Tariffs will mainly concern the manufacturing, engine of regional growth, more than services or agriculture, a sector still very sensitive politically and makes many inhabitants live. According to the analysis conducted in 2020 by the Peterson Institute for International Economics, a US study center, this agreement is expected to increase by 0.2% of the GDP of its signatory countries, in particular that of Japan, China and the South Korea.

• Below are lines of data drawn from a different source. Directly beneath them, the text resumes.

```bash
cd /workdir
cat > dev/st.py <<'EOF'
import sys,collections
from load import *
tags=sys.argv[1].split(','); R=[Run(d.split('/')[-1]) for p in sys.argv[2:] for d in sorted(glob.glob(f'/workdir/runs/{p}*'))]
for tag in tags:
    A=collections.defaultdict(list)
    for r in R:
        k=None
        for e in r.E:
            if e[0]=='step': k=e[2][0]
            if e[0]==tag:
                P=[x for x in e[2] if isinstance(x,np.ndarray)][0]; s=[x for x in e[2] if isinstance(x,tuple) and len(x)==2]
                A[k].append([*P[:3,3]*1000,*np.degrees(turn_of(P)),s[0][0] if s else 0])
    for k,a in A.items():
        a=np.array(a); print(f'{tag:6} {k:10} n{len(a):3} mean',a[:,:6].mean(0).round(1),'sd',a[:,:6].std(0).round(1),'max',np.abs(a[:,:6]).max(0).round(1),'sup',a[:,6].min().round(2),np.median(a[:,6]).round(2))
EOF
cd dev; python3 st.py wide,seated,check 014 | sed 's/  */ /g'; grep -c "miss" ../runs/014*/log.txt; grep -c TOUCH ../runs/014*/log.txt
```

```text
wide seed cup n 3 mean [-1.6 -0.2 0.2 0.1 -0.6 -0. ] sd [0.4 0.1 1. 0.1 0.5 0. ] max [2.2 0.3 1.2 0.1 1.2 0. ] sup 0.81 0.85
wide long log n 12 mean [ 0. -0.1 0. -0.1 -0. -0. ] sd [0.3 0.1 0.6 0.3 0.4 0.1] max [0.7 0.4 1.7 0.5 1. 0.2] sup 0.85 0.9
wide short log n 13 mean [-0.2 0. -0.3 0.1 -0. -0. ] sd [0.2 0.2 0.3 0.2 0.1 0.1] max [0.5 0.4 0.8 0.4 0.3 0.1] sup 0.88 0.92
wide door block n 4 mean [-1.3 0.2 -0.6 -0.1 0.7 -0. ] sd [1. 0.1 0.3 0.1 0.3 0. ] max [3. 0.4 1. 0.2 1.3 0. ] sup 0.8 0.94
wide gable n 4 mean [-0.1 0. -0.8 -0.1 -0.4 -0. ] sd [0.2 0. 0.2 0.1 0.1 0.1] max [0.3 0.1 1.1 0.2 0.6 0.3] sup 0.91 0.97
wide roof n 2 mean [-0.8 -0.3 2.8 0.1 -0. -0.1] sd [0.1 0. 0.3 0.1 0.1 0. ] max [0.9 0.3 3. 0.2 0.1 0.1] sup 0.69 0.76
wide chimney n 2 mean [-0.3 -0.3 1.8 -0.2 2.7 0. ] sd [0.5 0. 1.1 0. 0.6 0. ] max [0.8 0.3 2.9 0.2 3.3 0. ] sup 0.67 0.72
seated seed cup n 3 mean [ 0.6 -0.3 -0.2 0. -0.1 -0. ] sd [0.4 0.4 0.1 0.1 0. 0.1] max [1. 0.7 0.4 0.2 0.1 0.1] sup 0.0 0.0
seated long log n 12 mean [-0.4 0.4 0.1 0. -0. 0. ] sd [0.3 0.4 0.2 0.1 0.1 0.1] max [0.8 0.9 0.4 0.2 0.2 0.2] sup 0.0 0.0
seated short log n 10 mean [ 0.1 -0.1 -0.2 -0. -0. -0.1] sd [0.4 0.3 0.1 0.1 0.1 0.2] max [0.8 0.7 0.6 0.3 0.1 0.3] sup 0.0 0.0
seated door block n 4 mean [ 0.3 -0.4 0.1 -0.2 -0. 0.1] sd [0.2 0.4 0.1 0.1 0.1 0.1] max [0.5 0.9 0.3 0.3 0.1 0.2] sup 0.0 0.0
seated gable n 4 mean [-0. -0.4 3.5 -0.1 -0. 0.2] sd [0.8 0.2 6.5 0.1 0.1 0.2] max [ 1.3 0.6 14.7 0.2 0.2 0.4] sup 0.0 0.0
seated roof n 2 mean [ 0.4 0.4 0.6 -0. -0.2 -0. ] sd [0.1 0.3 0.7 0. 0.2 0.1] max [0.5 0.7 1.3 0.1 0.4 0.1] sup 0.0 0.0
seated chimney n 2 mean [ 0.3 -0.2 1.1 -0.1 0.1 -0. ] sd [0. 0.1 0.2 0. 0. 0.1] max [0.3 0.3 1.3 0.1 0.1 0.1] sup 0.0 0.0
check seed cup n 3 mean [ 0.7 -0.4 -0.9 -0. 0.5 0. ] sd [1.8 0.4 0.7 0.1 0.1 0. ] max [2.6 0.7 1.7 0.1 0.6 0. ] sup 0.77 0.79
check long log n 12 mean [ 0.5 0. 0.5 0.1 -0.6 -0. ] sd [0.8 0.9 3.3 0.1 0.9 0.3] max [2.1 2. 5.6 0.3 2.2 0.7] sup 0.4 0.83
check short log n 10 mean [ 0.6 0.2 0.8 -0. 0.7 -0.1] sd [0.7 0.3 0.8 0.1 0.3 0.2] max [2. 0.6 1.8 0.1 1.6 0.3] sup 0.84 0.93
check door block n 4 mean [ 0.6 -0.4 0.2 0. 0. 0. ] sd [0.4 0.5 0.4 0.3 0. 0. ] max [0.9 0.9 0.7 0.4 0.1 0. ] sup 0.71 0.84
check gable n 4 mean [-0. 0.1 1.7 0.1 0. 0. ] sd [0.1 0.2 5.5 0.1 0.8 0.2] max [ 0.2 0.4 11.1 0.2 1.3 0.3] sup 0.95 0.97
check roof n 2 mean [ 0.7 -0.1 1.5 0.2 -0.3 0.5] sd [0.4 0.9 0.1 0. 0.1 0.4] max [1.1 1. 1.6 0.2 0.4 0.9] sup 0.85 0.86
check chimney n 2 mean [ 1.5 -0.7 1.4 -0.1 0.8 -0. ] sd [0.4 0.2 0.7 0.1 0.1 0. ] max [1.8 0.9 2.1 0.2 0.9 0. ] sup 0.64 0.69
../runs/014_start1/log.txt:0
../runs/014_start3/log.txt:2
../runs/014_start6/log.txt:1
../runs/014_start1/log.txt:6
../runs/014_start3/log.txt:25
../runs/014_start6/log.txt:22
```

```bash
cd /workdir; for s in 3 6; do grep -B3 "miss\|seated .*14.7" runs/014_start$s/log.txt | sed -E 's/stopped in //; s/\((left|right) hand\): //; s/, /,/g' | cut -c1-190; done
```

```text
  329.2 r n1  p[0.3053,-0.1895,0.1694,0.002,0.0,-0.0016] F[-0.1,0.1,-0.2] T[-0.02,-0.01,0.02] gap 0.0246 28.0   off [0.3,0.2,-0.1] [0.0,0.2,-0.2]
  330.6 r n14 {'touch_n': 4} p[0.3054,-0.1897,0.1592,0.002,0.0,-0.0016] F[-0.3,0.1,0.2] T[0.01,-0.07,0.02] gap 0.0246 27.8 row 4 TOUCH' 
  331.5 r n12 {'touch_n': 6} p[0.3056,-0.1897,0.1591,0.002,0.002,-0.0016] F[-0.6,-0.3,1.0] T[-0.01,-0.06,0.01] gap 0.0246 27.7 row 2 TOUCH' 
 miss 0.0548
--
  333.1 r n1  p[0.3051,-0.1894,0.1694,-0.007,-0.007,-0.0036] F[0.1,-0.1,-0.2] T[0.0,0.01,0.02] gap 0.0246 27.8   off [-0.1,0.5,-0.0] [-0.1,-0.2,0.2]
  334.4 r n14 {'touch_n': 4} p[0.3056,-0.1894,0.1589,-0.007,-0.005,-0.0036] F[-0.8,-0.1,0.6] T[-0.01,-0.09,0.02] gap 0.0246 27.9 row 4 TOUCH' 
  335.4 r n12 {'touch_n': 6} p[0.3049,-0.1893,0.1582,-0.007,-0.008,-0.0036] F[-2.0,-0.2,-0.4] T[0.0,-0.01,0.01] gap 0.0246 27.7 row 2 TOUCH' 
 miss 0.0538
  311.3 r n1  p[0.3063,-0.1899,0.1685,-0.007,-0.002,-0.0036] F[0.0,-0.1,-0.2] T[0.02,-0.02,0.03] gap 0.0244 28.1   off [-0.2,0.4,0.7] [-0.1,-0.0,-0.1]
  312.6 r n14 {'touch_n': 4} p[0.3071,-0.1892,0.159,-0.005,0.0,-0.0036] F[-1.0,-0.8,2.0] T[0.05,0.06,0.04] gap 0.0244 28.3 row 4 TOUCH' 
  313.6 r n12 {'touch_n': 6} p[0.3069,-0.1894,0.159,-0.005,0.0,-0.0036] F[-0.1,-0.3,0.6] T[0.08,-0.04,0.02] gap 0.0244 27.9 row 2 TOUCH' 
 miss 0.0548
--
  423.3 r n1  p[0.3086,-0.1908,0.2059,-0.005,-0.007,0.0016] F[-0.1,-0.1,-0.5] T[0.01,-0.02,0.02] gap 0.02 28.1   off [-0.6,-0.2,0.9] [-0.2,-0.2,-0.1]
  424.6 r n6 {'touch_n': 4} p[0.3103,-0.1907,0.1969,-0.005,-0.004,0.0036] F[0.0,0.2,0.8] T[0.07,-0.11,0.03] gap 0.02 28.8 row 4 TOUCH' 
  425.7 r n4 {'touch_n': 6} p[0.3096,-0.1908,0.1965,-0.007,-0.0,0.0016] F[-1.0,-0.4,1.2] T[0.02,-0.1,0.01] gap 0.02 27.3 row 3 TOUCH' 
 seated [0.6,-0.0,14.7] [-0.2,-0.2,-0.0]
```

At them three, these countries account for 80% of the GDP of the new commercial block, and they are not part, unlike the countries of Southeast Asia meeting in the Association of Nations of South Asia. East (ASEAN), a free trade agreement in the region. This is the first time that an ambitious commercial treaty links these three economic trucks. Takashi Terada, Professor at Doshisha University of Kyoto, goes even up to qualify the RCEP of “Free Trade Agreement between China and Japan”, given the important gains recorded by these two economies.
“New Gravity Center” of World Trade
The United Nations Conference on Trade and Development (UNCTAD), which qualifies the RCEP of “new center of gravity” of world trade, believes that it will increase the exchanges in this block of 2%, or about 42 billions of dollars (37 billion euros). These gains come from the decline in tariffs, but especially the diversion of part of the exchanges with the rest of the world.
The exports of the European Union and the United States to the region are expected to decrease by 2% and 1%, respectively. Those of South Asia will be the most impacted, including Bangladesh (- 12%), Pakistan (- 4%) and India (- 2%). “The whole world will benefit from this agreement, as it will increase the revenues available in the region, which will offer better opportunities to exporters from other continents”, however, relativize Cyn-Young Park, responsible for regional cooperation at the Asian Bank. development.